The houses (designed by Henry Hardenbergh, the architect of many important New York buildings, including the Plaza Hotel and The Dakota apartment house) undoubtedly lost value when they lost their stoops and light. Perhaps the owners of the houses got in their cars and drove out to find new homes in the suburbs. That’s what many New Yorkers did when the city converted Manhattan’s wide, numbered avenues like Third Avenue into one-way arterials. Urban designers call these “auto sewers,” because they make it easier for traffic to flow in and out of the city—until all the suburbanites driving in clog the roads with what is known as “induced” traffic. And no one wants to live on a clogged auto sewer.

That’s ironic for Manhattan, where 80% of the residents don’t own cars. Manhattanites are not the ones causing the traffic jams, but they’re the ones suffering through the degradation of public life, even though many New Yorkers pay outrageous sums for small apartments because they want public life on the streets of the city. Lexington Avenue has lots of restaurants, and should have lots of sidewalk cafés. But the sidewalks are too narrow to accommodate tables, and the cars rushing by are noisy and belch noxious fumes. Children living along New York’s auto-sewer avenues suffer from many health problems caused by automobile pollution.

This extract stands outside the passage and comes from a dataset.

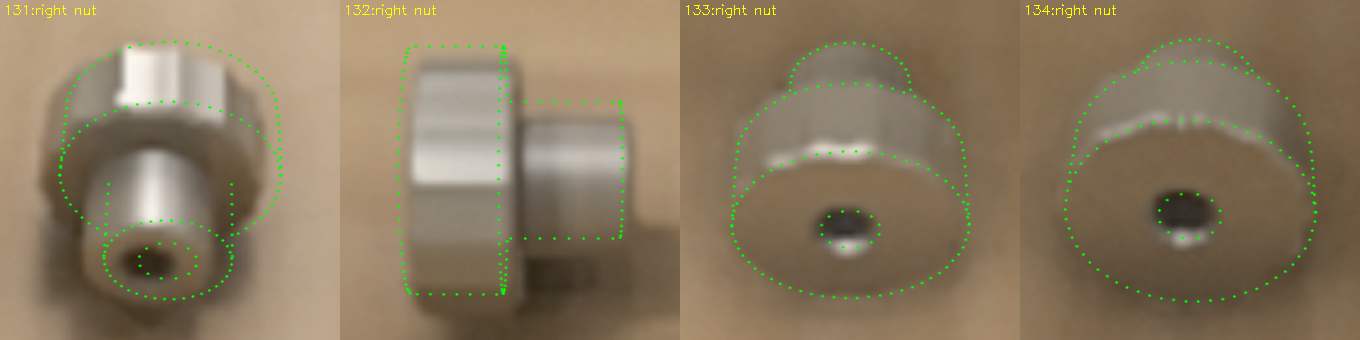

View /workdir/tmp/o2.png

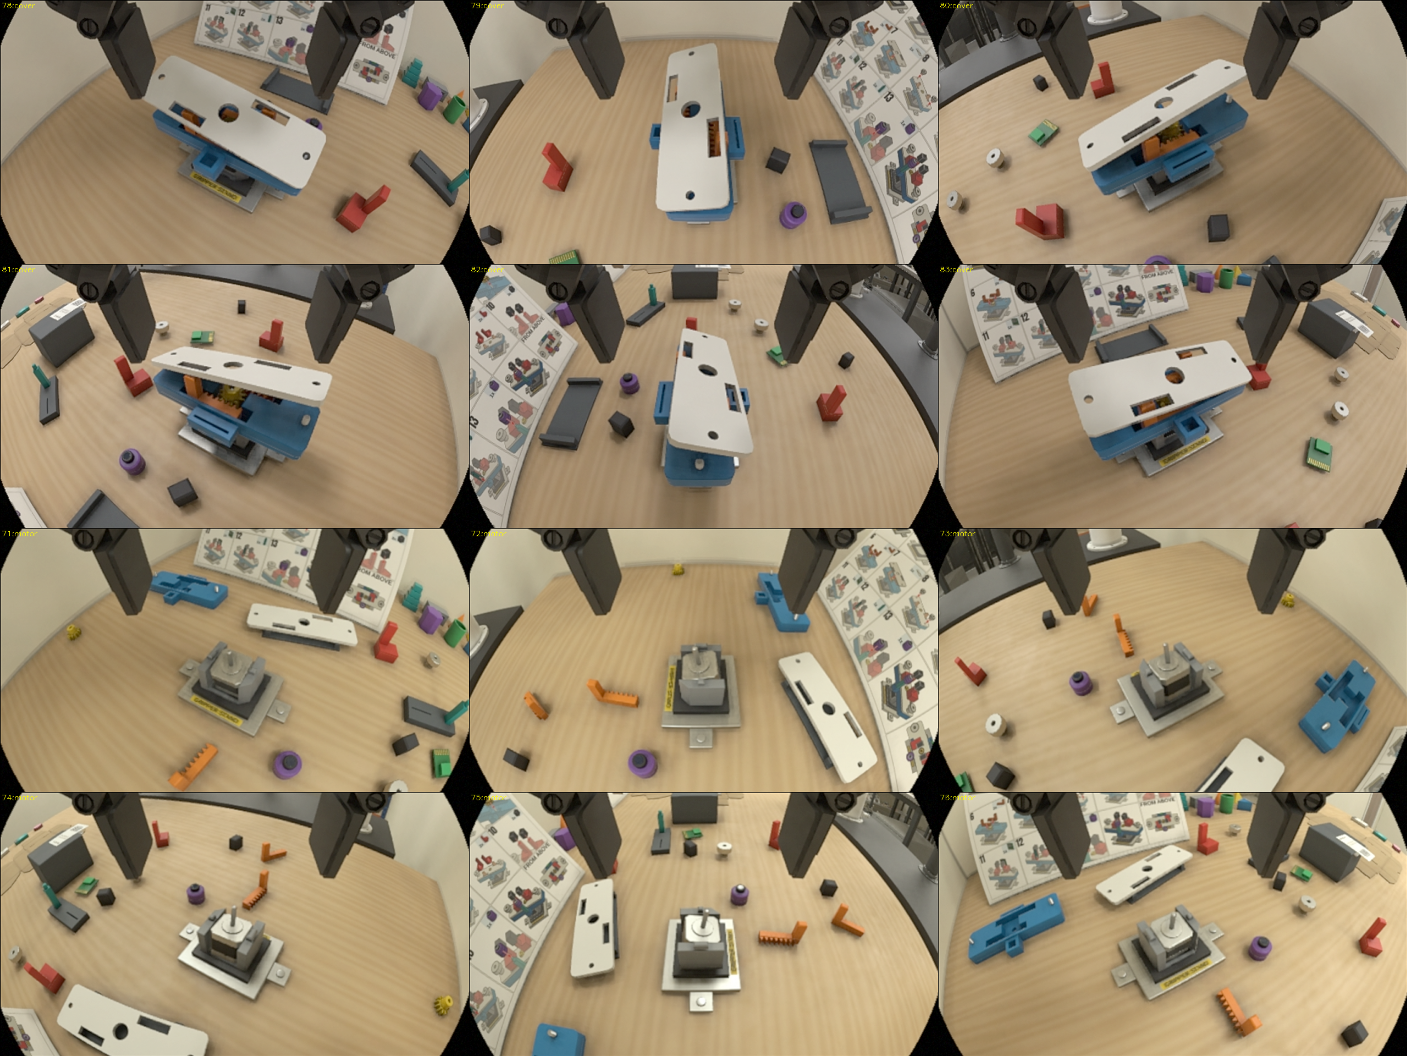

It’s worth pointing out that New York is the last place that should suffer from this. Not only do most New Yorkers not own cars, we also have trains, subways, buses, and taxis for everyone else. Underneath the narrow sidewalks pictured above is a subway line that by itself carries more people every day than the combined transit systems of San Francisco, Chicago, and Boston, traveling all the way from the Atlantic Ocean almost to Westchester County. Only a block away, under Park Avenue, run the tracks for Metro North, which is second in ridership in the US only to the Long Island Railroad. The fact that we still consider it a good idea to drive in every day despite the economic and environmental costs shows how far Organized Motordom has come.

Happily, our new Mayor and our new DOT Commissioner have pledged their allegiance to Vision Zero, which means changing the way we use our roads. If we do that the right way, we will not only save lives, we will also improve public life and public health. “The right way” means making a walkable, bikeable city where traffic is reduced and cars move slowly.

When cars and pedestrians come in close contact—as they do on streets all over New York City—nothing reduces pedestrian fatalities like slowing traffic down. That’s not only because cars do less damage to people they hit if the car is going under 20 miles per hour. Drivers going slowly literally see twice as much as speeding drivers, and they have more time to react, as well. A side benefit is that when cars go slowly we can remove all the traffic engineering detritus that enables drivers to go speed: all the bold striping and highway-scale markings that also make pedestrians subliminally conscious that the street is not a place for them.

In New York City, streets should be for everyone. As the great Danish traffic reformer Jan Gehl says, the public life of cities takes place in the spaces between the buildings. So why are we simultaneously giving 80% of that space to cars from outside the city and kicking city residents to narrow walks by the side of the road? With Vision Zero, we can stop designing our streets like suburban arterials: one-way, with left-turn lanes, lots of ugly white plastic sticks, and big signs and striping everywhere. Those are suburban-style solutions for places where people don’t walk much. They are ugly and anti-urban. We need city streets for people, beautiful streets where people want to get our of their cars and walk.

In New York City, the Vision Zero solution is not to ticket pedestrians for “jaywalking,” a word and concept invented by a Organized Motordom in the early 20th century. One hundred years later, it is easy to see that city streets should be destinations, not Transportation Corridors, and that the car should not be the king of New York’s avenues. “Streets for people” means we should ticket speeding cars, not jaywalking residents and visitors enjoying the life of the city.